The 19-member department is currently receiving $2,500 each year to provide firefighting services for the town, James said.

That’s more than the $1,700 the Elizabethtown Volunteer Fire Department receives annually to provide firefighting services for its community of 515 residents, twice the size of Clifford, Elizabethtown council member Fred Barnett said.

Most funding for the Clifford volunteer fire department comes through the office of the Flat Rock Township Trustee. The department has received $31,500 annually through the trustee’s office for about 20 years, trustee Lisa Moore said.

James said the town has an eight-year contract dated April 7, 2014 that requires Clifford volunteers to provide the town with fire protection through 2021.

But firefighters claim that contract is null and void because it was neither notarized nor signed by two representatives of each party, James said.

The 2014 agreement also does not contain exact amounts of compensation from the town to the department, the town board president said.

As a result of the dispute, the town board has been denied the use of Clifford’s fire station on East Poplar Street for official government meetings and other business, James said. Lacking its own municipal facility, the town board has utilized the firehouse as a civic and community center for decades.

Such disagreements in small towns occur from time to time.

Just a few years ago, there was a dispute between council members and volunteer firefighters in the neighboring town of Hope, six miles east of Clifford.

But tensions were significantly reduced when the Hope Town Council provided the department with a 9.2-percent increase in early 2016. At the time, council member Ohmer Miller received credit from both parties for his efforts to resolve the dispute.

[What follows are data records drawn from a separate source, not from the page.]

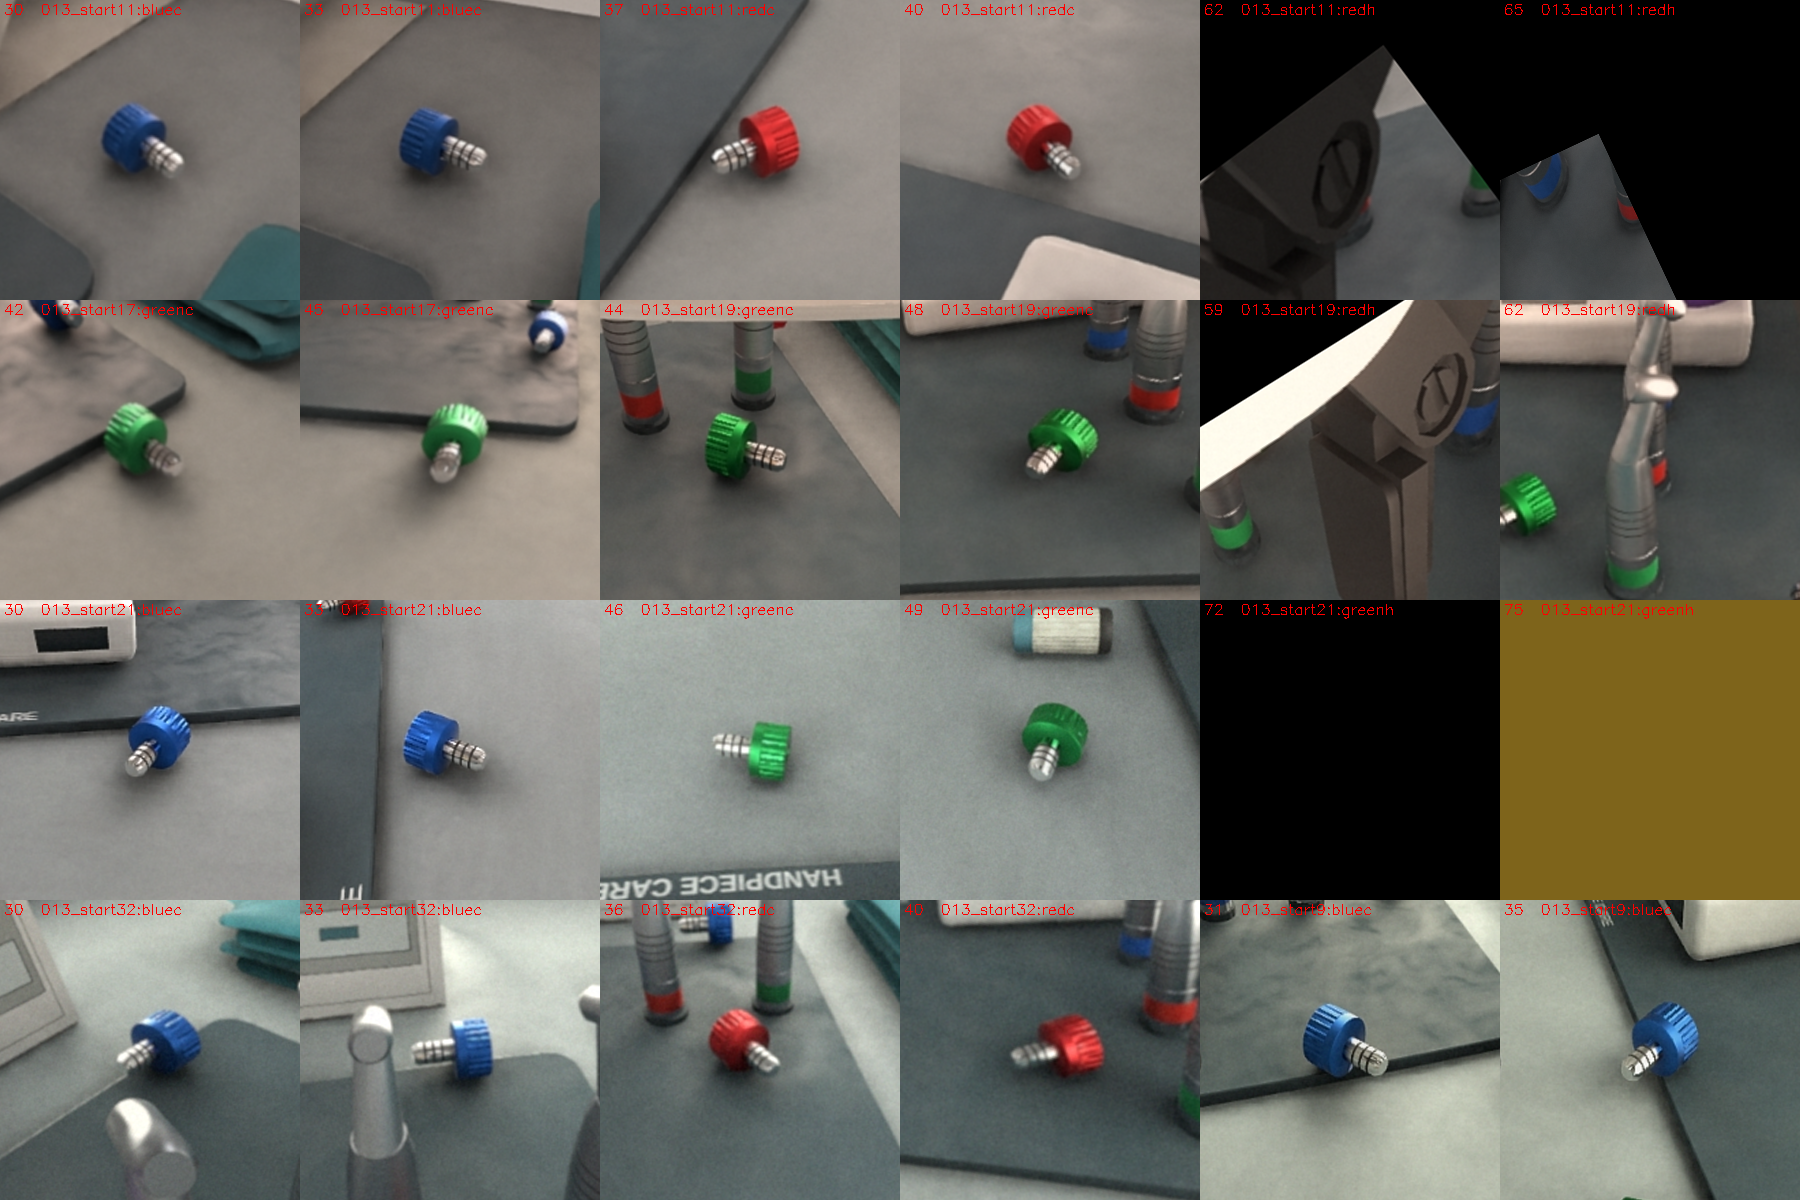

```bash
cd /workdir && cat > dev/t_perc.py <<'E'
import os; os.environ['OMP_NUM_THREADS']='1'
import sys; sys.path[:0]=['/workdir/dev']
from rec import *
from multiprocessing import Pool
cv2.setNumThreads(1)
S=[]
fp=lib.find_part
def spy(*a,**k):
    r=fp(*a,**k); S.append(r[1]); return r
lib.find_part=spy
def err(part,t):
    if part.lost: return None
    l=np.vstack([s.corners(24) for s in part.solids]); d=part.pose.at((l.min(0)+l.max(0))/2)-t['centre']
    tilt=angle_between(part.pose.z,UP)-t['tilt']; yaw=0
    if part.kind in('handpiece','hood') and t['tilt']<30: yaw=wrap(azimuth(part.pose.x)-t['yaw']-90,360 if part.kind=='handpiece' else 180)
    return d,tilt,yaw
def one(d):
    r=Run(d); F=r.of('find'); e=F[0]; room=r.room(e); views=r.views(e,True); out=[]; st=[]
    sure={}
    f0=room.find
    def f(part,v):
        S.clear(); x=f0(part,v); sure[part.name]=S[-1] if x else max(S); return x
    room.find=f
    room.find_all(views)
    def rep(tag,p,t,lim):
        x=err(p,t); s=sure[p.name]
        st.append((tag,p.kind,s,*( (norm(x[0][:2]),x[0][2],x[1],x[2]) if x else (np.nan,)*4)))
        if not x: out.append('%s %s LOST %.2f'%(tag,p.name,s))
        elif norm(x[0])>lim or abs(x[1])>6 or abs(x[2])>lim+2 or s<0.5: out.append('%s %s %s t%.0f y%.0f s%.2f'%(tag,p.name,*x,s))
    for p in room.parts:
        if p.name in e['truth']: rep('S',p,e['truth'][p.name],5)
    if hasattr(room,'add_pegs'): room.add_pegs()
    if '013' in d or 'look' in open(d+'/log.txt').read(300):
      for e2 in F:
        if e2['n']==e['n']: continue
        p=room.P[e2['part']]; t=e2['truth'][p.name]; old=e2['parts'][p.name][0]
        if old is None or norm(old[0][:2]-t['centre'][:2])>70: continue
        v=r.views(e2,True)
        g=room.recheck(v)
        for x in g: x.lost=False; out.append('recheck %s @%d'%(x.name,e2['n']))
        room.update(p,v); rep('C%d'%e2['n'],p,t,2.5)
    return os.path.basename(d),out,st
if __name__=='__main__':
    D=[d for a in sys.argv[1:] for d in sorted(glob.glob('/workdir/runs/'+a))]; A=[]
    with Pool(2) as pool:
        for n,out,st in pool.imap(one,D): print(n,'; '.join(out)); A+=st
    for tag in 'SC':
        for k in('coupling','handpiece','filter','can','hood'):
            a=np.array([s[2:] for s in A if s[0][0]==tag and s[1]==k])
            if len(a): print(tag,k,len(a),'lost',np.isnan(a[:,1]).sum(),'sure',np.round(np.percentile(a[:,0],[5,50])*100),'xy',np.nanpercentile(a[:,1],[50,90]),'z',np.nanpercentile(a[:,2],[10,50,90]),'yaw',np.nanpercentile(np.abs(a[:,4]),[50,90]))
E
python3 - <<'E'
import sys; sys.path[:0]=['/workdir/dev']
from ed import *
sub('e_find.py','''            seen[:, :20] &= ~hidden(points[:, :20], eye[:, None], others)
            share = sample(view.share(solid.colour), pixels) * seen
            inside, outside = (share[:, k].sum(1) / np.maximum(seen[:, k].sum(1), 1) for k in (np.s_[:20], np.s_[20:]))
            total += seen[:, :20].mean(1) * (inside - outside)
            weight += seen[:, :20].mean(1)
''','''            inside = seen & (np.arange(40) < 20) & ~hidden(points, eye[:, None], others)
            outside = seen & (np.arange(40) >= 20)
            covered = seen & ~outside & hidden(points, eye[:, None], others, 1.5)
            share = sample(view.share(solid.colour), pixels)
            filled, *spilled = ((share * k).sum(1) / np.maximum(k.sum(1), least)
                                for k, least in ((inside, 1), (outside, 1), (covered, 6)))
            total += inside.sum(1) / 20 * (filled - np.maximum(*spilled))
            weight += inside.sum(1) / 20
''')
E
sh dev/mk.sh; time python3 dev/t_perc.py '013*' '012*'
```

What is happening in Clifford now is similar to what happened in Hope, Miller said. The dispute is the result of two different organizations serving their community that have different needs and desires, he said.

Communications breakdowns occur because neither side in the dispute is willing to make concessions, Miller said.

Miller said he was only able to start breaking the ice in Hope by meeting on a one-to-one basis with each fire department official and council members.

After giving each person the opportunity to express their needs and desires, Miller said he looked for common ground between the two sides.

As both parties eventually realized in Hope, town leaders and firefighters in Clifford need to realize no one gets everything they want, and serving the community must remain the top priority, Miller said.

A variety of issues not related to the contract have been expressed by one or both parties that range from allegations of improperly tagged fire trucks to last December’s termination of Clifford town marshal Charlie DeWeese, who is also an officer with the fire department.

Miller said he hopes the two parties in Clifford realize leadership and fire protection are both important to local residents, and that the town and fire department find a way to compromise, he said.